To compensate for this ametropia in cross-eyed children, glasses or contact lenses are made. They can be adapted directly to the measured values ​​and thereby compensate for the deviations in the refractive power. Regular wearing of the glasses enables correct vision that is relaxed for the eyes. Over time, the decrease in tension reduces the squint angle or it even recedes completely.
If the difference in the refractive power of the healthy and the cross-eyed eye is too great, one can also consider covering the healthy eye and the cross-eyed eye with a plaster bandage at alternating intervals. If the healthy eye is covered, the weaker eye should be trained and the ametropia should be compensated. However, so that the healthy eye does not lose sight, the cover must be changed regularly.

Can osteopathic treatment help with squint?

The use of osteopathy represents an expanded option within the therapeutic treatment of childhood strabismus.
It is believed that the squint can be aggravated by tiredness, tension, stress or psychological tension.
In the teaching of osteopathy, the ametropia is often seen in connection with existing blockages in the body. Stress, fear and bad experiences are anchored in the muscles of the child's body. In cross-eyed children, the muscles on the side the child is squinting to are more tense than on the other side.
The cause for this can be, for example, a displacement of the skull bones or an injury during childbirth. Through targeted massages, loosening and relaxation exercises, the muscle blockages can be loosened and the ametropia can be improved.

forecast

If the squint is not treated in a timely manner, it can potentially last a lifetime no longer corrected become. The child does not learn to see with both eyes and so can not see spatially. They often occur as a result of squinting a headache because the brain is overwhelmed with the constant comparison of two incongruent images that are passed through the eyes into the brain.

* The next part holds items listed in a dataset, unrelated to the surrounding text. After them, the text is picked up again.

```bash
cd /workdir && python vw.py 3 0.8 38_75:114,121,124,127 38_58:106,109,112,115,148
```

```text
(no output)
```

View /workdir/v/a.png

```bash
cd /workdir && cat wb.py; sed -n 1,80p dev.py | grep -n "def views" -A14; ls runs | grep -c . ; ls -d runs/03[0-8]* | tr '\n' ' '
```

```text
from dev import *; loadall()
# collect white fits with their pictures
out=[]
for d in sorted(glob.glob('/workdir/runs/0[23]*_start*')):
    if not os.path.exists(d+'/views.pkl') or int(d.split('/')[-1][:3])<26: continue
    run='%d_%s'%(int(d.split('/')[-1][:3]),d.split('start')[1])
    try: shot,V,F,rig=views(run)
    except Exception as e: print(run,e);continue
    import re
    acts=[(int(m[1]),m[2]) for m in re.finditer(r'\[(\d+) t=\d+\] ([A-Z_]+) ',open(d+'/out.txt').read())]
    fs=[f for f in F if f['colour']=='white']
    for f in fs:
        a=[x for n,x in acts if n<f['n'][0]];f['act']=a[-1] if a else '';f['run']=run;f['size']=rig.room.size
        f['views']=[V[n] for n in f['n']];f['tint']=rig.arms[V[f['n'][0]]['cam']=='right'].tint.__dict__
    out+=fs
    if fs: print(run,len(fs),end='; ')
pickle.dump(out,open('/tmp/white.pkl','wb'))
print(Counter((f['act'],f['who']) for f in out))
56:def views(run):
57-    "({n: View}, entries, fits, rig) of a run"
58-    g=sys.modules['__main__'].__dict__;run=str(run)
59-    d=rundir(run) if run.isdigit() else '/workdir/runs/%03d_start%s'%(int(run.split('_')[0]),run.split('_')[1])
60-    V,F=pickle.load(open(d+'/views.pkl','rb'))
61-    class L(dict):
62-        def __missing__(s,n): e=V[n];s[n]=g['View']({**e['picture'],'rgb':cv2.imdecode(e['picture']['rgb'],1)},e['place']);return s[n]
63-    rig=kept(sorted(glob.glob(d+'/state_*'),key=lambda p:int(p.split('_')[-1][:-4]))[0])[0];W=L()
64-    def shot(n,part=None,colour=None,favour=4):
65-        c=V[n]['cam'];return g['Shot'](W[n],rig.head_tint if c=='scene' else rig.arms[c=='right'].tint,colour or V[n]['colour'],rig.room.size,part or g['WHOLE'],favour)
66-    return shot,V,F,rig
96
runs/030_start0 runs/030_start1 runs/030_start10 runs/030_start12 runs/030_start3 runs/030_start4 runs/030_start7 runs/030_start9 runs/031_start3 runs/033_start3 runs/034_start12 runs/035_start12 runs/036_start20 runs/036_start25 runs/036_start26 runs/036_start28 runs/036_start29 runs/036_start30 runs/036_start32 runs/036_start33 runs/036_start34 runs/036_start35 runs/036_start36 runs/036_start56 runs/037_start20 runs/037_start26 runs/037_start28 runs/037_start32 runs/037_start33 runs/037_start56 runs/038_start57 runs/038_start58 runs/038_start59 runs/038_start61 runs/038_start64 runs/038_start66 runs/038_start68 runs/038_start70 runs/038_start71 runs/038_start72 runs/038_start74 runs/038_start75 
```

Despite treatment, the strabismus can partially not fully resolved and the affected children have to expect limitations in later life. A job or a sport that spatial vision will require them impossible be.

prevention

Of the Pediatrician should check the small child regularly for strabismus in the first six months of life. Especially when other family members already have visual defects Checkups important. Children do not notice their own visual impairment and learn to accept it as a normal condition, which is why the squint absolutely within the first two to three years of life must be recognized and treated.